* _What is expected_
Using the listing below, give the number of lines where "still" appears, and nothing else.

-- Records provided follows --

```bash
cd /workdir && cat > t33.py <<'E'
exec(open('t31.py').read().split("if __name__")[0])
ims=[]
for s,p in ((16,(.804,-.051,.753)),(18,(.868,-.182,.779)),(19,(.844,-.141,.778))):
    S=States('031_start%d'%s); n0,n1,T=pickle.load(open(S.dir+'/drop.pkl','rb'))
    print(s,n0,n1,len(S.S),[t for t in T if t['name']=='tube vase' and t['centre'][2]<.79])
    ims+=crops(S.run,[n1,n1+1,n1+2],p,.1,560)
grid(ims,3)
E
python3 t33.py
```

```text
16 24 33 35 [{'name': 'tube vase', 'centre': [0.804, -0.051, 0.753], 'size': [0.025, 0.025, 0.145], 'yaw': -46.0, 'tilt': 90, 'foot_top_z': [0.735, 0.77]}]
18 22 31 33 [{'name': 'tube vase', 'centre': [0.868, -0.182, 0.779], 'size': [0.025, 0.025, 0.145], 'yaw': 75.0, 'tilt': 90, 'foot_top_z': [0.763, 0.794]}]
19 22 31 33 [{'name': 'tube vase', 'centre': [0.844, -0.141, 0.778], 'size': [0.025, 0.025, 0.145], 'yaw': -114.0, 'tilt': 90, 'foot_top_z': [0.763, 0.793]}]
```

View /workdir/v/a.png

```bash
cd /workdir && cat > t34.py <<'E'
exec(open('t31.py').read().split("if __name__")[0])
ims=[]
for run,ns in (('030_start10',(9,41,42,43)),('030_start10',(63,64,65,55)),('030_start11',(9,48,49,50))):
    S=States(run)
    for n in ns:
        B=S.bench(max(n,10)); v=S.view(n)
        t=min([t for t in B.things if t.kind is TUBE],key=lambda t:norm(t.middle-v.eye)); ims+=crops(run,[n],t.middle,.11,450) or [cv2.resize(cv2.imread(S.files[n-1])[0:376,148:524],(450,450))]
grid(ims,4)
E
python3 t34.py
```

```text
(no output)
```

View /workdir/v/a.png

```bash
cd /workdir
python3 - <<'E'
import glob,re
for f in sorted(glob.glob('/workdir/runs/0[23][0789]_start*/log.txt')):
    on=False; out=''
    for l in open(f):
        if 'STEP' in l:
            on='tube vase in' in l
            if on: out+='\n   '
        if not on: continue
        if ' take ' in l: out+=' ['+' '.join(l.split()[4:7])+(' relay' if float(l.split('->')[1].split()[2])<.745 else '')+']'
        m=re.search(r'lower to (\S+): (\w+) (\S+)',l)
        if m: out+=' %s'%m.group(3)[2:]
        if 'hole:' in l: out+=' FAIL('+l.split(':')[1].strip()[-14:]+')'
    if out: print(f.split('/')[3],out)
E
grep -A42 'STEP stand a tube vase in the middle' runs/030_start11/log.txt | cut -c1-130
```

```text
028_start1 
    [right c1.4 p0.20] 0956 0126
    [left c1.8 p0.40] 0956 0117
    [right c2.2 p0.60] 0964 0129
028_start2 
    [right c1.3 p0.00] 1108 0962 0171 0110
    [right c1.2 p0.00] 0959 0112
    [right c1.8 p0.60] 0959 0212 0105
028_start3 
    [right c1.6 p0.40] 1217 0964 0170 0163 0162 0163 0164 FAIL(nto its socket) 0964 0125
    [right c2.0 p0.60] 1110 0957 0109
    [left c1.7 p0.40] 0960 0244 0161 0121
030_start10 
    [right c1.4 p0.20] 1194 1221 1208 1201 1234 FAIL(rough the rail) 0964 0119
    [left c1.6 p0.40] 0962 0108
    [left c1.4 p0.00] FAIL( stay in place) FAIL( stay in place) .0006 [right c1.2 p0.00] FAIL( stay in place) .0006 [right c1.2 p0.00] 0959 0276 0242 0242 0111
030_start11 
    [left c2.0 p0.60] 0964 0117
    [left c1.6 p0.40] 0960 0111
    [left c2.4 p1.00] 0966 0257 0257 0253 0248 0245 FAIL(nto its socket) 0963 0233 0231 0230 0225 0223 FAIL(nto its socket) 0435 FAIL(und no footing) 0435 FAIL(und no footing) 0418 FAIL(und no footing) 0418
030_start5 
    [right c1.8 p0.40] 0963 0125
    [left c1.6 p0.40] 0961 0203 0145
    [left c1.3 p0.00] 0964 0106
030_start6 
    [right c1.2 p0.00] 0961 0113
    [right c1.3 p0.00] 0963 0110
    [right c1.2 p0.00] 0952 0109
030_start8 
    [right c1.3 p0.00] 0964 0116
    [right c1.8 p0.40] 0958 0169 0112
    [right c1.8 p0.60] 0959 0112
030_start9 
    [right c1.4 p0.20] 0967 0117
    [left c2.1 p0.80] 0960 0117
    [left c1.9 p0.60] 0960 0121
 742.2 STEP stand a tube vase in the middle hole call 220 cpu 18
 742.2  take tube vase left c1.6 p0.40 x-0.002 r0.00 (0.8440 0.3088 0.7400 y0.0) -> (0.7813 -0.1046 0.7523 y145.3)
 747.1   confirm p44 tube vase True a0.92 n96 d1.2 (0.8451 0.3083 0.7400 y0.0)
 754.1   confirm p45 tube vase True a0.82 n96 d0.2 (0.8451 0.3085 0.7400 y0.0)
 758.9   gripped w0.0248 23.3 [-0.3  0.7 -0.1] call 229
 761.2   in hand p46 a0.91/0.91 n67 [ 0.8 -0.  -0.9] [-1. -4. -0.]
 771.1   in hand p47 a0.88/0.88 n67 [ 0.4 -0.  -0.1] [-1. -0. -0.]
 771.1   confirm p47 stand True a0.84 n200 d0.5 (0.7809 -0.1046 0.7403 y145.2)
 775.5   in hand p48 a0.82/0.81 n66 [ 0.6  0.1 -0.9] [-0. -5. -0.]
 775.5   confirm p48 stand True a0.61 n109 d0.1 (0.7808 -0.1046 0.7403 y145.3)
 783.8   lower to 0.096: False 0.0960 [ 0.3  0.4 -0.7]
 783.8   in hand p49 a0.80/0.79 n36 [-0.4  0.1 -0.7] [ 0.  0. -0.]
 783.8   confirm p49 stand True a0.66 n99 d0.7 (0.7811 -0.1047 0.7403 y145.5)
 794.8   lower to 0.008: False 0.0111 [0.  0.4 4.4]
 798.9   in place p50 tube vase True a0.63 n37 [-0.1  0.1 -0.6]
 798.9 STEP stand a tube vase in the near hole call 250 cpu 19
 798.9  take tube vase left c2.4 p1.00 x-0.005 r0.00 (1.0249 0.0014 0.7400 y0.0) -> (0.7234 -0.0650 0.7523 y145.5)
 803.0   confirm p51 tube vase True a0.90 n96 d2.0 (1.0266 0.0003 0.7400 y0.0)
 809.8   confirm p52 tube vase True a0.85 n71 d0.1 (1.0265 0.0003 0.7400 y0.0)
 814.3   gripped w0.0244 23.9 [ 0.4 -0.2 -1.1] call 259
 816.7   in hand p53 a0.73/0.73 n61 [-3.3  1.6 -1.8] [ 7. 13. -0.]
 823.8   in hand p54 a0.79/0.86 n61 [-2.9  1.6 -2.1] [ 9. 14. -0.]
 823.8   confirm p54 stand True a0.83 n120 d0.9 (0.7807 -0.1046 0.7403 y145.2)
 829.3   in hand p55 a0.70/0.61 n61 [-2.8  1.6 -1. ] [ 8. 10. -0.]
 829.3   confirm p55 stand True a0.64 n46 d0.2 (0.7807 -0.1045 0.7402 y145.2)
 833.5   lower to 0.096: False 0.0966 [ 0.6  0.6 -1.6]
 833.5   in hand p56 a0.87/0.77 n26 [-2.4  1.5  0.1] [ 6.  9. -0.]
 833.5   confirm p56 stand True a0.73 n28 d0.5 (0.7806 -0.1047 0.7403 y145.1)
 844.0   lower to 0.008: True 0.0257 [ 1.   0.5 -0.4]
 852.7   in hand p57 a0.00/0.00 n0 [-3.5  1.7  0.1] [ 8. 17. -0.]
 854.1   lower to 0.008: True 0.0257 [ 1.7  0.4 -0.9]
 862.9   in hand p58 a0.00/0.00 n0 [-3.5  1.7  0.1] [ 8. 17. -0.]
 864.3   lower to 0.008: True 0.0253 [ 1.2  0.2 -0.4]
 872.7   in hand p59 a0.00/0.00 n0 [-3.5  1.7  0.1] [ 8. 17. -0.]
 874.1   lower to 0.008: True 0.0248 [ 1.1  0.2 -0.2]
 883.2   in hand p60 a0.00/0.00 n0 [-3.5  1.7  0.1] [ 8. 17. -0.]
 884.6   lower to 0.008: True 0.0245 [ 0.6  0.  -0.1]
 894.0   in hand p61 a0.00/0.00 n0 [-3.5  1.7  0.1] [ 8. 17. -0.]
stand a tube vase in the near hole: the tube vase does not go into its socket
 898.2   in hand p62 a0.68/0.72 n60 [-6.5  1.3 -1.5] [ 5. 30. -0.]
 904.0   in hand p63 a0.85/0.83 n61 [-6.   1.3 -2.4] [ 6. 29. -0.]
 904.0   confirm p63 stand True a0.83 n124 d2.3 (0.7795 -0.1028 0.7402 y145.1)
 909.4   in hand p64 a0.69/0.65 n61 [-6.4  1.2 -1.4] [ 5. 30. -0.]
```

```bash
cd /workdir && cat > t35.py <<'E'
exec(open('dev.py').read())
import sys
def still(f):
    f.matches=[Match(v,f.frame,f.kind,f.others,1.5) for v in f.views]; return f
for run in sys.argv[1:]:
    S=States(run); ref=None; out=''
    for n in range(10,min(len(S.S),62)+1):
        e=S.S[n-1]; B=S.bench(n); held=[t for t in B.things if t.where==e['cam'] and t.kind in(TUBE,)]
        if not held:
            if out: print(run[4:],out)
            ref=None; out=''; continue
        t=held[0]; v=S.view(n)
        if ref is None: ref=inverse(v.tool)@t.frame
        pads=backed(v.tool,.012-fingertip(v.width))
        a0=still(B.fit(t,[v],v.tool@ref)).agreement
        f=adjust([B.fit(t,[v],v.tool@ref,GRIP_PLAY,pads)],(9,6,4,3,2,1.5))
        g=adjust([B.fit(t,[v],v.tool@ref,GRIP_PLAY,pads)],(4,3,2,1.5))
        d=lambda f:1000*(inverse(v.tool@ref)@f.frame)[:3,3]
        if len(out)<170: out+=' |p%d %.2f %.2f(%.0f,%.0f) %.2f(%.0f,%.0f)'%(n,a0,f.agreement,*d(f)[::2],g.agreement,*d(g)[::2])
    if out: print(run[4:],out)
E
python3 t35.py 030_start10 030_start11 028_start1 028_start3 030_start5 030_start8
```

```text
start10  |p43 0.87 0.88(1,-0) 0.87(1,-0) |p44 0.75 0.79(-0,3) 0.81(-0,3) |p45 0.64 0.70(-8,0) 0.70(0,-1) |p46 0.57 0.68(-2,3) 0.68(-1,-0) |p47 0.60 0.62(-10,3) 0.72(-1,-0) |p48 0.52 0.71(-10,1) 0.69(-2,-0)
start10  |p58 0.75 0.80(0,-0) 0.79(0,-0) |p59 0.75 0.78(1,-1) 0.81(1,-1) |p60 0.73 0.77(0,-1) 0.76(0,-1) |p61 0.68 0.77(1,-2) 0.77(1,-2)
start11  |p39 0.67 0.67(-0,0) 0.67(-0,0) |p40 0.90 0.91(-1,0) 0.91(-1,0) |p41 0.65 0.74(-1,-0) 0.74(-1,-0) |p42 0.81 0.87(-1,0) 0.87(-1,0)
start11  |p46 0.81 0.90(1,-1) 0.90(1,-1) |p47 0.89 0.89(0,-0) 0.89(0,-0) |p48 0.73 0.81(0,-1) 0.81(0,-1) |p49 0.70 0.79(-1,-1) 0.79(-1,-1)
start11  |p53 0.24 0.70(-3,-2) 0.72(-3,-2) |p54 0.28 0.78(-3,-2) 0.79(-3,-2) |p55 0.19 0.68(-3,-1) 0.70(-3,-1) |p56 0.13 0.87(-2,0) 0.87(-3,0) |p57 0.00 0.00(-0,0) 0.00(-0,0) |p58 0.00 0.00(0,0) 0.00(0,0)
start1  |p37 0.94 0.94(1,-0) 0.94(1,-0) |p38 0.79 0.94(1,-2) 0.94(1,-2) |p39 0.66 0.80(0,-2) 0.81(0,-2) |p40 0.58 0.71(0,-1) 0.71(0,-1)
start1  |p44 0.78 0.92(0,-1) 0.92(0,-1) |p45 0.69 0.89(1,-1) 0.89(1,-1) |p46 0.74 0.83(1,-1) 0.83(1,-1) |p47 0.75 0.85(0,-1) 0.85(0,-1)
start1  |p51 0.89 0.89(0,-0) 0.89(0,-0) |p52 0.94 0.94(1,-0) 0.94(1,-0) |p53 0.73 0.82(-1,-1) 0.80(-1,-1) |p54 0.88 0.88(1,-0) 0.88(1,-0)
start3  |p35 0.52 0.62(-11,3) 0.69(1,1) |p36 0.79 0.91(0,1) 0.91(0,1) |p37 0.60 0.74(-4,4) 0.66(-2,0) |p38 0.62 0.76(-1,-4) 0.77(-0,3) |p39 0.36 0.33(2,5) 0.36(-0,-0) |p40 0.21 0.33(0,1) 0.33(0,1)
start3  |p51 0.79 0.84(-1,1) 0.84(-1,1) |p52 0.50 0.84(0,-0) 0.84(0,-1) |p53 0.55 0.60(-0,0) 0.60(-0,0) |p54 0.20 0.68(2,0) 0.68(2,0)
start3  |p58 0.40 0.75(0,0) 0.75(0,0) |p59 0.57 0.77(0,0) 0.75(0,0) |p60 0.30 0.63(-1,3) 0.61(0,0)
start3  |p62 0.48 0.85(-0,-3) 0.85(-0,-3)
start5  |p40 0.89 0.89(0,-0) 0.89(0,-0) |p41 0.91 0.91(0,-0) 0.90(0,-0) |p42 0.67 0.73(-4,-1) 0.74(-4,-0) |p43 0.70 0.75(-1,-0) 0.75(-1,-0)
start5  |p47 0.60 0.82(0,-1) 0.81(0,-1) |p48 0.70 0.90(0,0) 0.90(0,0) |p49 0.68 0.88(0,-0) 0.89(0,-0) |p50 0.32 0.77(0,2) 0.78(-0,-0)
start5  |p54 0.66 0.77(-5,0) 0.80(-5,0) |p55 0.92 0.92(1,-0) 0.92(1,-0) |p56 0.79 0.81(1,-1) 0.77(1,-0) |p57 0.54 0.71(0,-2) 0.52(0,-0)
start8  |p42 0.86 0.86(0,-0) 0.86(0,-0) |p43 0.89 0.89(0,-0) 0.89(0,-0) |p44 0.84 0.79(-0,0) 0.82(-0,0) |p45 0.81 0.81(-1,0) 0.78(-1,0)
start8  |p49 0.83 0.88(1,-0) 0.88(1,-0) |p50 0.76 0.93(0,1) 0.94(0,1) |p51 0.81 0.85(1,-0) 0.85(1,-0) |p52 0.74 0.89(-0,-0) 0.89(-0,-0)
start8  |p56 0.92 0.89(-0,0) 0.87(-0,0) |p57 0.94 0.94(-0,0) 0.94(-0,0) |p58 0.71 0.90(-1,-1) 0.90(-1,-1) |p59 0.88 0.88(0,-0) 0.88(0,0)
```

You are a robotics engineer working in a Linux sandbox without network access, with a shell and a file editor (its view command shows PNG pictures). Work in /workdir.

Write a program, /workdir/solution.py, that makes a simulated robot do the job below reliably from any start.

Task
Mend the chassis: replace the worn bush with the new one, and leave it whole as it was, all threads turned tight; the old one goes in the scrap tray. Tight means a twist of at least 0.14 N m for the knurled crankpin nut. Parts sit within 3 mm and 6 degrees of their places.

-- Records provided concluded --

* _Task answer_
2